The state twice appealed the court's decision to the federal court of appeals. See Hoptowit v. Ray, 682 F.2d 1237 (9th Cir. 1982), and Hoptowit v. Spellman, 753 F.2d 779 (9th Cir. 1985). However, most of the court's order was eventually upheld by the court of appeals, and the order remains in place, requiring the state to provide certain conditions of confinement at the Penitentiary.

The State's Motion to Vacate



On May 16, 1996, the state filed a motion to vacate the federal court order in Hoptowit, and dismiss the case. The state argued that it had long been in compliance with the order and with the Constitution, so the order was no longer necessary and should be lifted.

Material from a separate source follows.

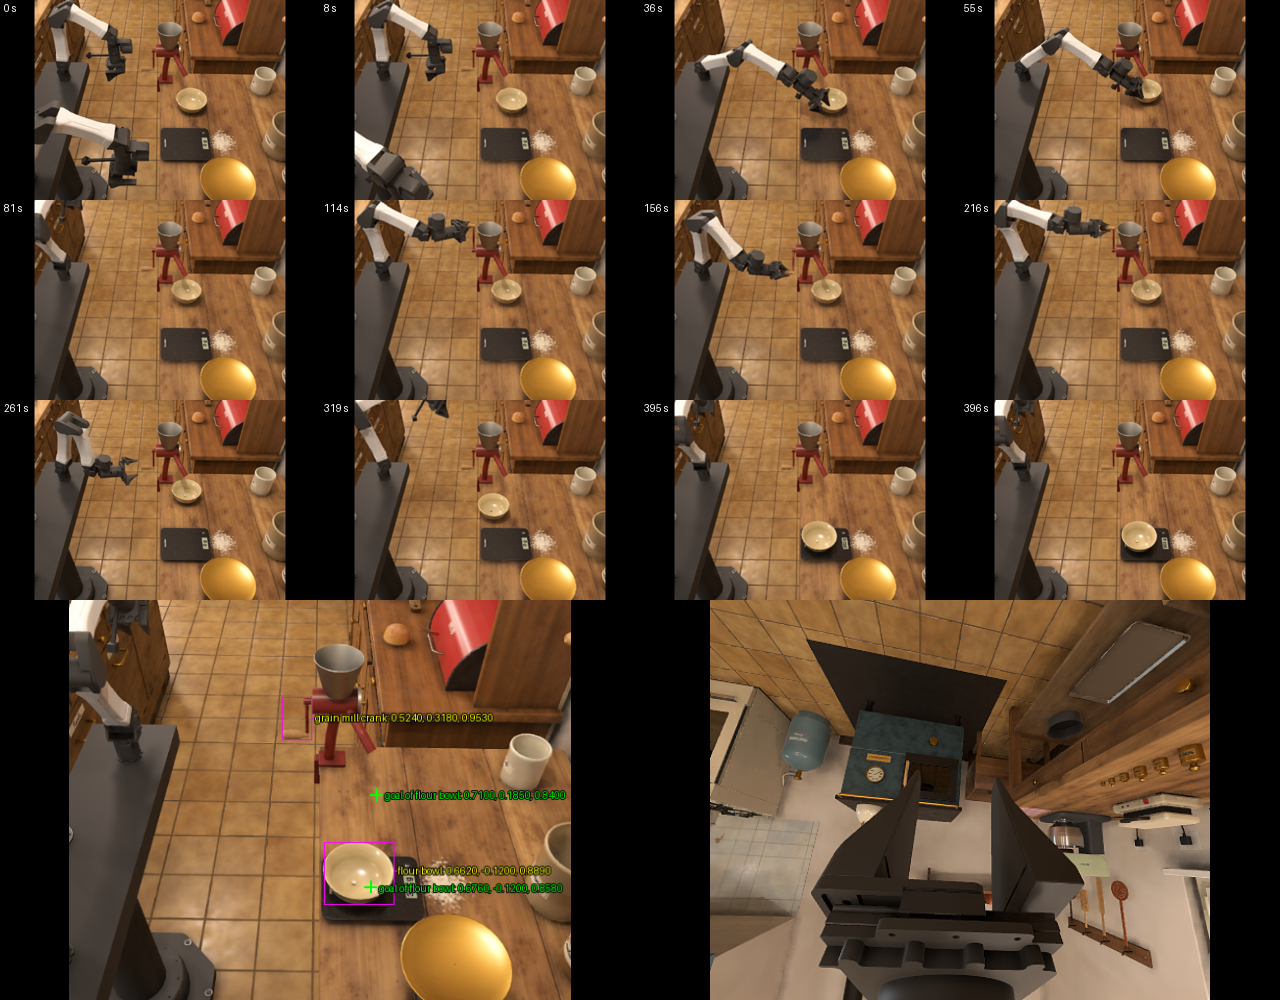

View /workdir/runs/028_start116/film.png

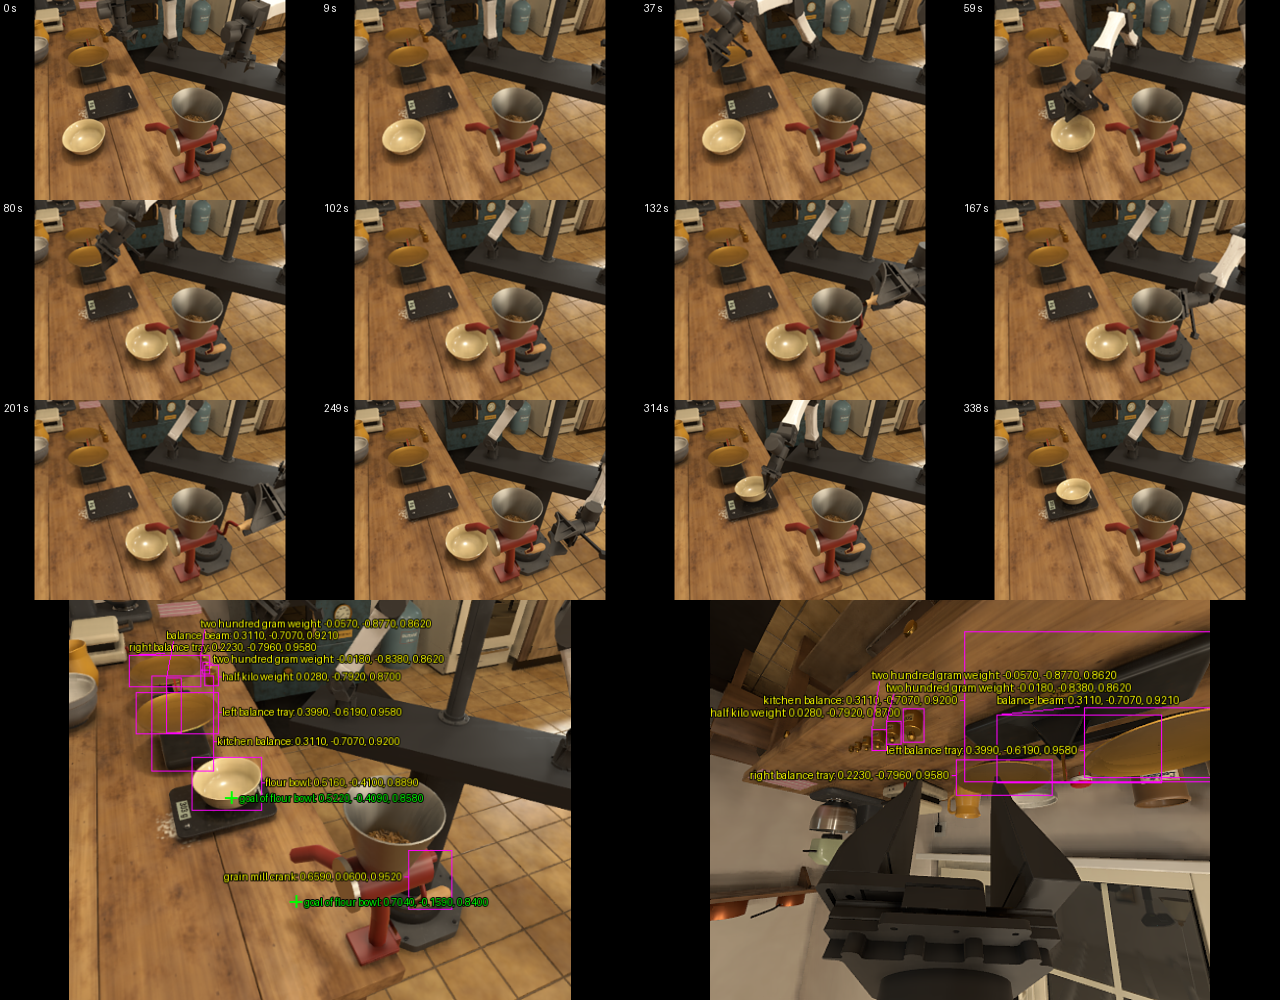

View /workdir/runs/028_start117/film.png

The United States Supreme Court has said that a federal court order can be vacated when the defendant (in this case, the state) has complied with that order and with the Constitution for a reasonable period of time, and is unlikely to begin violating the Constitution again. Board of Education of Oklahoma City v. Dowell, 498 U.S. 237, 247-50 (1991).

In support of its motion, the state submitted a lengthy report by George M. Camp, a prison consultant from New York. Mr. Camp's report concluded that conditions at the Penitentiary had improved "vastly," and that the Hoptowit order should therefore be lifted.

However, Mr. Camp's report also found several problems at the Penitentiary, including: 1) Inadequate sick call in segregation; staff deliberately conduct sick call while most prisoners are still asleep. 2) Use of sick call facilities and procedures that do not provide adequate privacy or sanitary facilities. 3) The Penitentiary had no dentist at all for approximately ten months. There is a three to four-month backlog of dental work. 4) No out-of-cell exercise for prisoners in isolation. 5) Sanitation in the dining areas "was sub-par on each of the many occasions that it was observed." 6) Violation of American Correctional Association (ACA) standards with respect to crowding and minimum space per prisoner. Also, Mr. Camp last visited the Penitentiary in June of 1994, so his report is now more than two years out of date.

The lawyers for the prisoners have responded to the state's motion, asking the court to allow their prison expert to inspect the Penitentiary. The prisoners' lawyers say that, since the state is claiming that conditions at the Penitentiary are now constitutional, the prisoners must be allowed to have their own expert inspect the Penitentiary and see if this is true. The court has not yet ruled on the prisoners' request, or on the state's motion to vacate the order.

[Editor's Note: On October 16, 1996, Judge Nielsen granted the defendants' motion to reopen the file in Hoptowit but reserved ruling on their motion to vacate the permanent injunction and dismiss the action. The court granted the plaintiffs' motion to allow their expert to tour the WSP for a two day period to determine if WSP was in compliance with the terms of the permanent injunction. The inspection was to take place within thirty days of the order and a written report must be submitted to the court and defendants within thirty days of the inspection. The defendants were given thirty days after that to respond to the plaintiffs' report.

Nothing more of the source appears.